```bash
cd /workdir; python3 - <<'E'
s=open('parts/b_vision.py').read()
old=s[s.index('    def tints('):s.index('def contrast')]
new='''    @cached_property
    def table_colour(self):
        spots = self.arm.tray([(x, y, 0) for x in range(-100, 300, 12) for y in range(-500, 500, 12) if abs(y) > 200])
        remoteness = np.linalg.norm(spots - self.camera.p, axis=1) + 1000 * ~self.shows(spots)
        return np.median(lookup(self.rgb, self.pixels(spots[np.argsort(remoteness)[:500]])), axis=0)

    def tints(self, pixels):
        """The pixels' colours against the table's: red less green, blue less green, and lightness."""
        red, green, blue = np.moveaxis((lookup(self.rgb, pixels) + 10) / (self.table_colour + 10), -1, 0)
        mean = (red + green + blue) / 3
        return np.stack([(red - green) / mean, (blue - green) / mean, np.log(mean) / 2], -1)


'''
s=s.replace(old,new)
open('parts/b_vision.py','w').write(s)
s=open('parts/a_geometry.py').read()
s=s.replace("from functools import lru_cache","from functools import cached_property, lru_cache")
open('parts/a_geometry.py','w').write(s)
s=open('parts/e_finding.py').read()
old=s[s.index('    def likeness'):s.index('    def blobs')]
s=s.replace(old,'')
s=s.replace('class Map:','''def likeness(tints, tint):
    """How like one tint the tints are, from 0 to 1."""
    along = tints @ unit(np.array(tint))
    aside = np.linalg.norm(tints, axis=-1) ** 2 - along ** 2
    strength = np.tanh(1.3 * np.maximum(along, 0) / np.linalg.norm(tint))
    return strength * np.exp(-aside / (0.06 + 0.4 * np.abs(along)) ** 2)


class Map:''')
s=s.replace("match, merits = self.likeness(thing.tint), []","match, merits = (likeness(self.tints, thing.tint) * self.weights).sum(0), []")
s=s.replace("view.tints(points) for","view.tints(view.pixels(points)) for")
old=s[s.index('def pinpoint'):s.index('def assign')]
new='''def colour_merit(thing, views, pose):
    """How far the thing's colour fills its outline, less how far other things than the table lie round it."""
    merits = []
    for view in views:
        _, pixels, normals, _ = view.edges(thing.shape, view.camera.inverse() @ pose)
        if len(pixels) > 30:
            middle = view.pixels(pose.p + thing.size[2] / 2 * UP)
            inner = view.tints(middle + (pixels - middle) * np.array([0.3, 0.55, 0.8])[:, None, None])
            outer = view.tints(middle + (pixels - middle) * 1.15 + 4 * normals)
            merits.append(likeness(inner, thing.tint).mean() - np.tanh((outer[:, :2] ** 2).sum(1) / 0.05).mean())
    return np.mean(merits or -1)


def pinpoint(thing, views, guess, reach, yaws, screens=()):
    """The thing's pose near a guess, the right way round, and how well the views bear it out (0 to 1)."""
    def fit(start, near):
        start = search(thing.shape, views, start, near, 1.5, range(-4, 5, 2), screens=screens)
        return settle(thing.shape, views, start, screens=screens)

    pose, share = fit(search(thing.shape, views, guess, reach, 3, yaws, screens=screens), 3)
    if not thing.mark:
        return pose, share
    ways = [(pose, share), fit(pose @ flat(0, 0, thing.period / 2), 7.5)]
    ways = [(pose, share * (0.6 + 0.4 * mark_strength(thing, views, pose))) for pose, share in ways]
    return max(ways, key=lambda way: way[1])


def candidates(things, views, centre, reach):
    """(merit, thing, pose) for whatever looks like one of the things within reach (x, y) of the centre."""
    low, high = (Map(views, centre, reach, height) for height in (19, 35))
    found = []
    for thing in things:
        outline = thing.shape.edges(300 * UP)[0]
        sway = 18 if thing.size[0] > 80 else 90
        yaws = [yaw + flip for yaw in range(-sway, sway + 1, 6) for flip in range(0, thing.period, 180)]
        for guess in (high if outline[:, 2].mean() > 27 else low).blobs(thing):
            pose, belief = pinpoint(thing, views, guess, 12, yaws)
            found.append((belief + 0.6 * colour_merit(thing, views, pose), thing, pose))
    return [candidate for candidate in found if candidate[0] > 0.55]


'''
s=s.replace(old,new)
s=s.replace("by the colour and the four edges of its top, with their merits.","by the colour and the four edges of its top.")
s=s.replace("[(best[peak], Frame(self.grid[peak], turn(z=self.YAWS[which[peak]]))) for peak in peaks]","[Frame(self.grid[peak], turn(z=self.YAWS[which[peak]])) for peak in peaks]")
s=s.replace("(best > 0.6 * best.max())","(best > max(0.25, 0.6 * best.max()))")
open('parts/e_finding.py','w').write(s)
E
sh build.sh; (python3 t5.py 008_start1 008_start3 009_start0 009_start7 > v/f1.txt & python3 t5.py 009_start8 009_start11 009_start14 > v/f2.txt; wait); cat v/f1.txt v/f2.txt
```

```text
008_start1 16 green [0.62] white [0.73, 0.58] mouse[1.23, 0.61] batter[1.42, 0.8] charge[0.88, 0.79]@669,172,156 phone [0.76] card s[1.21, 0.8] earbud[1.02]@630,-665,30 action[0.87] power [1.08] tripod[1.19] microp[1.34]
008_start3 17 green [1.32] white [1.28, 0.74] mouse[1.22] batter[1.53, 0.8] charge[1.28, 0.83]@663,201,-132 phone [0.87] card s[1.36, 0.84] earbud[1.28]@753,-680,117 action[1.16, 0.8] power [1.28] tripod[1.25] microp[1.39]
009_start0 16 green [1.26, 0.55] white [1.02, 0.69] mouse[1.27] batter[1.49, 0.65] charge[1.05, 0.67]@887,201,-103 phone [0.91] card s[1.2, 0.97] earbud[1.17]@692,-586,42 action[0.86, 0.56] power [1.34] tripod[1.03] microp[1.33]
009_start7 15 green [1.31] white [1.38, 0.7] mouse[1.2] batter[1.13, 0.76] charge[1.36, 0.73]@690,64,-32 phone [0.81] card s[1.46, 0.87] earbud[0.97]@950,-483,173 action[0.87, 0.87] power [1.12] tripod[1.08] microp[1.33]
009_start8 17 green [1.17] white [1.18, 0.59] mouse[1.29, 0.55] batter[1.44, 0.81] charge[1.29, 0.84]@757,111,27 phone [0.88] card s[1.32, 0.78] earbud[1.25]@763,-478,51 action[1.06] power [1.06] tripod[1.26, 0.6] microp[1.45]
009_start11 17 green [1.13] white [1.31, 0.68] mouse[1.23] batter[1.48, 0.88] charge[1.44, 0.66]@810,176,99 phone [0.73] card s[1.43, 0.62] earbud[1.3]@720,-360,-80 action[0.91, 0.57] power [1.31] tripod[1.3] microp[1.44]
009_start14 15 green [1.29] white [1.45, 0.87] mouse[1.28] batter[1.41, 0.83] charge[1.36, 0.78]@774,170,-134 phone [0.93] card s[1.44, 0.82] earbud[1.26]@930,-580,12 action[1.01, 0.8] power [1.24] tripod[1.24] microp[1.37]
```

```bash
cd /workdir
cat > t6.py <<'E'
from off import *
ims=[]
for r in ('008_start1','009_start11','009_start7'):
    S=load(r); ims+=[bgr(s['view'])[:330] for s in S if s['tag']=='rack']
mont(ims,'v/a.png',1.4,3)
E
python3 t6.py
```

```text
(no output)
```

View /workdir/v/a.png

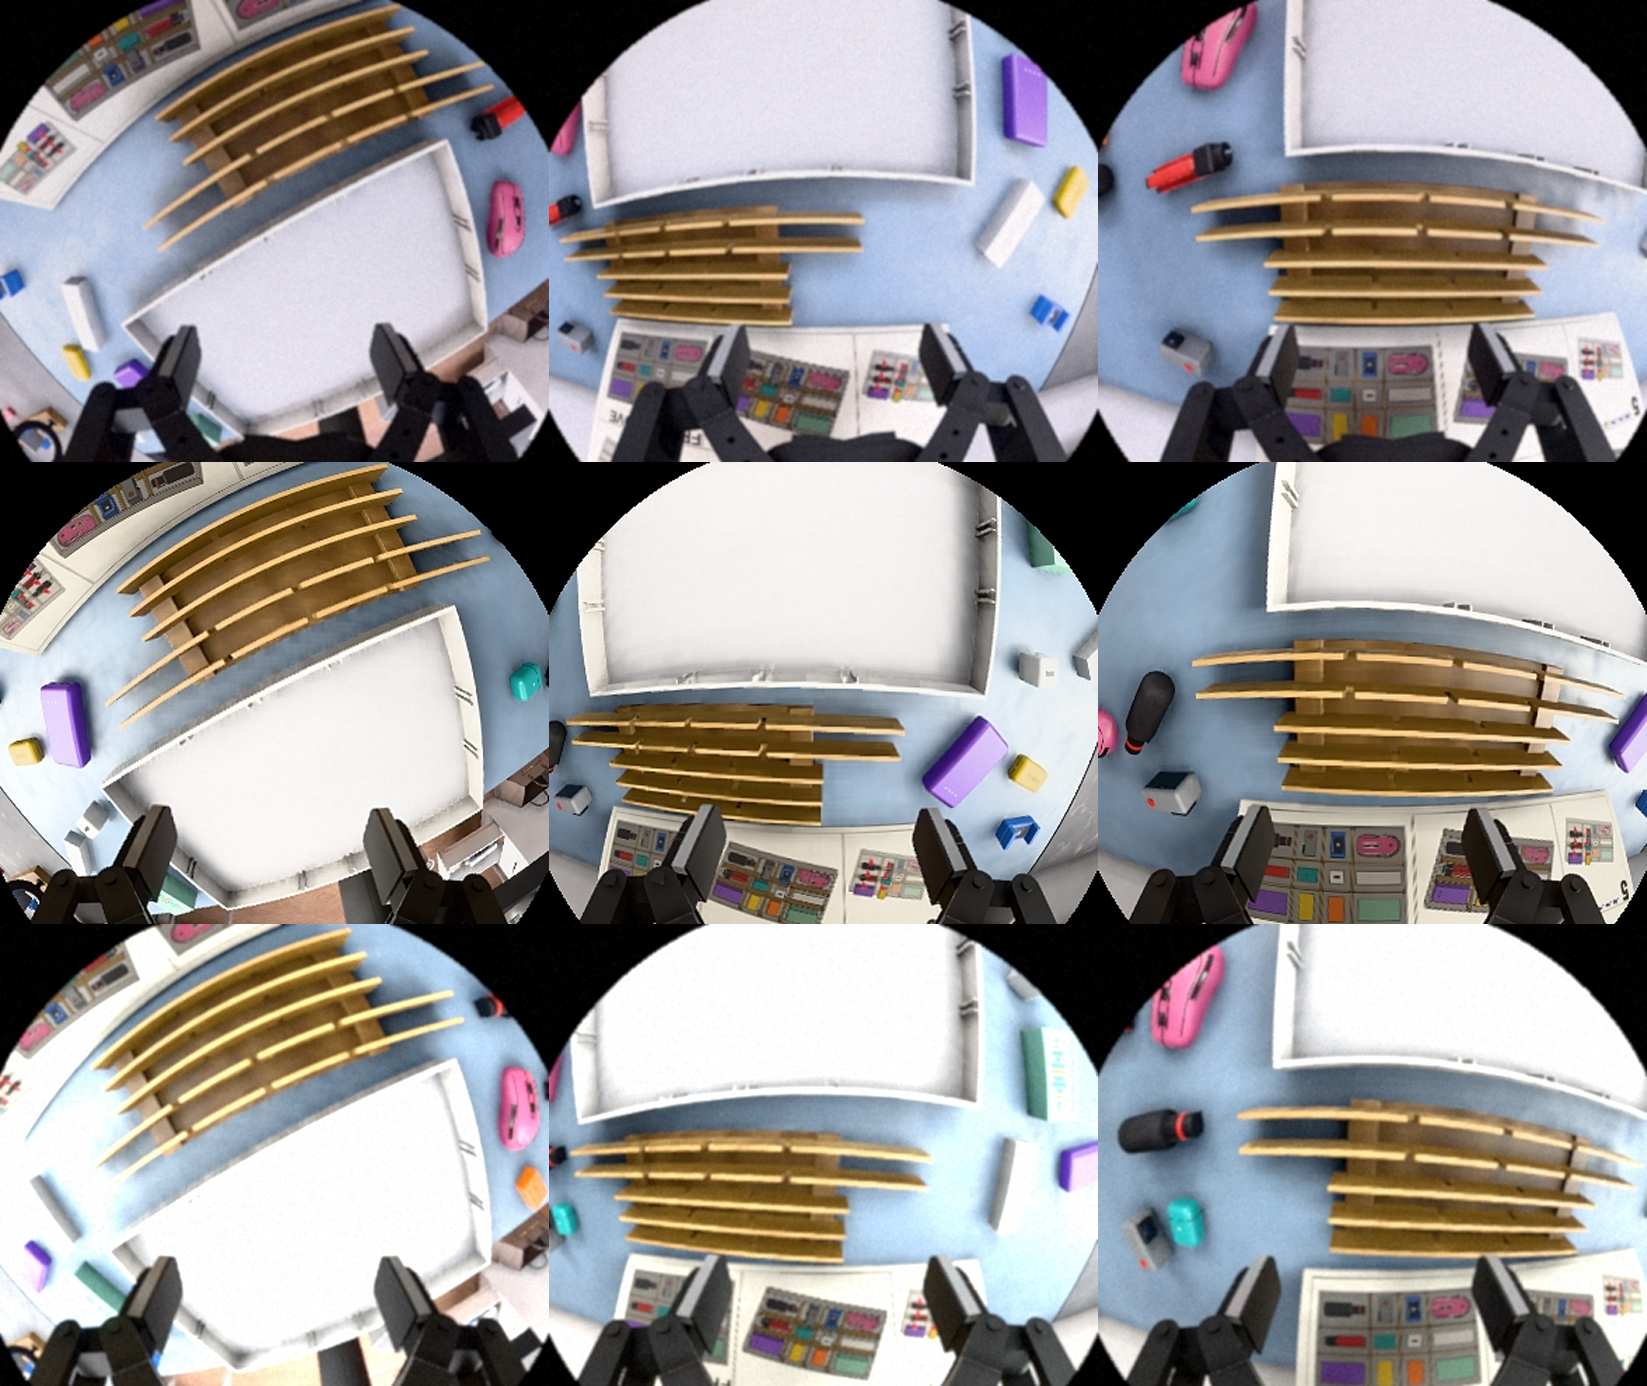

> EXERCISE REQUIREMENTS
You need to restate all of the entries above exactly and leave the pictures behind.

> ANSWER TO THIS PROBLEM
```bash
cd /workdir; python3 - <<'E'
s=open('parts/b_vision.py').read()
old=s[s.index('    def tints('):s.index('def contrast')]
new='''    @cached_property
    def table_colour(self):
        spots = self.arm.tray([(x, y, 0) for x in range(-100, 300, 12) for y in range(-500, 500, 12) if abs(y) > 200])
        remoteness = np.linalg.norm(spots - self.camera.p, axis=1) + 1000 * ~self.shows(spots)
        return np.median(lookup(self.rgb, self.pixels(spots[np.argsort(remoteness)[:500]])), axis=0)

    def tints(self, pixels):
        """The pixels' colours against the table's: red less green, blue less green, and lightness."""
        red, green, blue = np.moveaxis((lookup(self.rgb, pixels) + 10) / (self.table_colour + 10), -1, 0)
        mean = (red + green + blue) / 3
        return np.stack([(red - green) / mean, (blue - green) / mean, np.log(mean) / 2], -1)


'''
s=s.replace(old,new)
open('parts/b_vision.py','w').write(s)
s=open('parts/a_geometry.py').read()
s=s.replace("from functools import lru_cache","from functools import cached_property, lru_cache")
open('parts/a_geometry.py','w').write(s)
s=open('parts/e_finding.py').read()
old=s[s.index('    def likeness'):s.index('    def blobs')]
s=s.replace(old,'')
s=s.replace('class Map:','''def likeness(tints, tint):
    """How like one tint the tints are, from 0 to 1."""
    along = tints @ unit(np.array(tint))
    aside = np.linalg.norm(tints, axis=-1) ** 2 - along ** 2
    strength = np.tanh(1.3 * np.maximum(along, 0) / np.linalg.norm(tint))
    return strength * np.exp(-aside / (0.06 + 0.4 * np.abs(along)) ** 2)


class Map:''')
s=s.replace("match, merits = self.likeness(thing.tint), []","match, merits = (likeness(self.tints, thing.tint) * self.weights).sum(0), []")
s=s.replace("view.tints(points) for","view.tints(view.pixels(points)) for")
old=s[s.index('def pinpoint'):s.index('def assign')]
new='''def colour_merit(thing, views, pose):
    """How far the thing's colour fills its outline, less how far other things than the table lie round it."""
    merits = []
    for view in views:
        _, pixels, normals, _ = view.edges(thing.shape, view.camera.inverse() @ pose)
        if len(pixels) > 30:
            middle = view.pixels(pose.p + thing.size[2] / 2 * UP)
            inner = view.tints(middle + (pixels - middle) * np.array([0.3, 0.55, 0.8])[:, None, None])
            outer = view.tints(middle + (pixels - middle) * 1.15 + 4 * normals)
            merits.append(likeness(inner, thing.tint).mean() - np.tanh((outer[:, :2] ** 2).sum(1) / 0.05).mean())
    return np.mean(merits or -1)


def pinpoint(thing, views, guess, reach, yaws, screens=()):
    """The thing's pose near a guess, the right way round, and how well the views bear it out (0 to 1)."""
    def fit(start, near):
        start = search(thing.shape, views, start, near, 1.5, range(-4, 5, 2), screens=screens)
        return settle(thing.shape, views, start, screens=screens)

    pose, share = fit(search(thing.shape, views, guess, reach, 3, yaws, screens=screens), 3)
    if not thing.mark:
        return pose, share
    ways = [(pose, share), fit(pose @ flat(0, 0, thing.period / 2), 7.5)]
    ways = [(pose, share * (0.6 + 0.4 * mark_strength(thing, views, pose))) for pose, share in ways]
    return max(ways, key=lambda way: way[1])


def candidates(things, views, centre, reach):
    """(merit, thing, pose) for whatever looks like one of the things within reach (x, y) of the centre."""
    low, high = (Map(views, centre, reach, height) for height in (19, 35))
    found = []
    for thing in things:
        outline = thing.shape.edges(300 * UP)[0]
        sway = 18 if thing.size[0] > 80 else 90
        yaws = [yaw + flip for yaw in range(-sway, sway + 1, 6) for flip in range(0, thing.period, 180)]
        for guess in (high if outline[:, 2].mean() > 27 else low).blobs(thing):
            pose, belief = pinpoint(thing, views, guess, 12, yaws)
            found.append((belief + 0.6 * colour_merit(thing, views, pose), thing, pose))
    return [candidate for candidate in found if candidate[0] > 0.55]


'''
s=s.replace(old,new)
s=s.replace("by the colour and the four edges of its top, with their merits.","by the colour and the four edges of its top.")
s=s.replace("[(best[peak], Frame(self.grid[peak], turn(z=self.YAWS[which[peak]]))) for peak in peaks]","[Frame(self.grid[peak], turn(z=self.YAWS[which[peak]])) for peak in peaks]")
s=s.replace("(best > 0.6 * best.max())","(best > max(0.25, 0.6 * best.max()))")
open('parts/e_finding.py','w').write(s)
E
sh build.sh; (python3 t5.py 008_start1 008_start3 009_start0 009_start7 > v/f1.txt & python3 t5.py 009_start8 009_start11 009_start14 > v/f2.txt; wait); cat v/f1.txt v/f2.txt
```

```text
008_start1 16 green [0.62] white [0.73, 0.58] mouse[1.23, 0.61] batter[1.42, 0.8] charge[0.88, 0.79]@669,172,156 phone [0.76] card s[1.21, 0.8] earbud[1.02]@630,-665,30 action[0.87] power [1.08] tripod[1.19] microp[1.34]
008_start3 17 green [1.32] white [1.28, 0.74] mouse[1.22] batter[1.53, 0.8] charge[1.28, 0.83]@663,201,-132 phone [0.87] card s[1.36, 0.84] earbud[1.28]@753,-680,117 action[1.16, 0.8] power [1.28] tripod[1.25] microp[1.39]
009_start0 16 green [1.26, 0.55] white [1.02, 0.69] mouse[1.27] batter[1.49, 0.65] charge[1.05, 0.67]@887,201,-103 phone [0.91] card s[1.2, 0.97] earbud[1.17]@692,-586,42 action[0.86, 0.56] power [1.34] tripod[1.03] microp[1.33]
009_start7 15 green [1.31] white [1.38, 0.7] mouse[1.2] batter[1.13, 0.76] charge[1.36, 0.73]@690,64,-32 phone [0.81] card s[1.46, 0.87] earbud[0.97]@950,-483,173 action[0.87, 0.87] power [1.12] tripod[1.08] microp[1.33]
009_start8 17 green [1.17] white [1.18, 0.59] mouse[1.29, 0.55] batter[1.44, 0.81] charge[1.29, 0.84]@757,111,27 phone [0.88] card s[1.32, 0.78] earbud[1.25]@763,-478,51 action[1.06] power [1.06] tripod[1.26, 0.6] microp[1.45]
009_start11 17 green [1.13] white [1.31, 0.68] mouse[1.23] batter[1.48, 0.88] charge[1.44, 0.66]@810,176,99 phone [0.73] card s[1.43, 0.62] earbud[1.3]@720,-360,-80 action[0.91, 0.57] power [1.31] tripod[1.3] microp[1.44]
009_start14 15 green [1.29] white [1.45, 0.87] mouse[1.28] batter[1.41, 0.83] charge[1.36, 0.78]@774,170,-134 phone [0.93] card s[1.44, 0.82] earbud[1.26]@930,-580,12 action[1.01, 0.8] power [1.24] tripod[1.24] microp[1.37]
```

```bash
cd /workdir
cat > t6.py <<'E'
from off import *
ims=[]
for r in ('008_start1','009_start11','009_start7'):
    S=load(r); ims+=[bgr(s['view'])[:330] for s in S if s['tag']=='rack']
mont(ims,'v/a.png',1.4,3)
E
python3 t6.py
```

```text
(no output)
```

View /workdir/v/a.png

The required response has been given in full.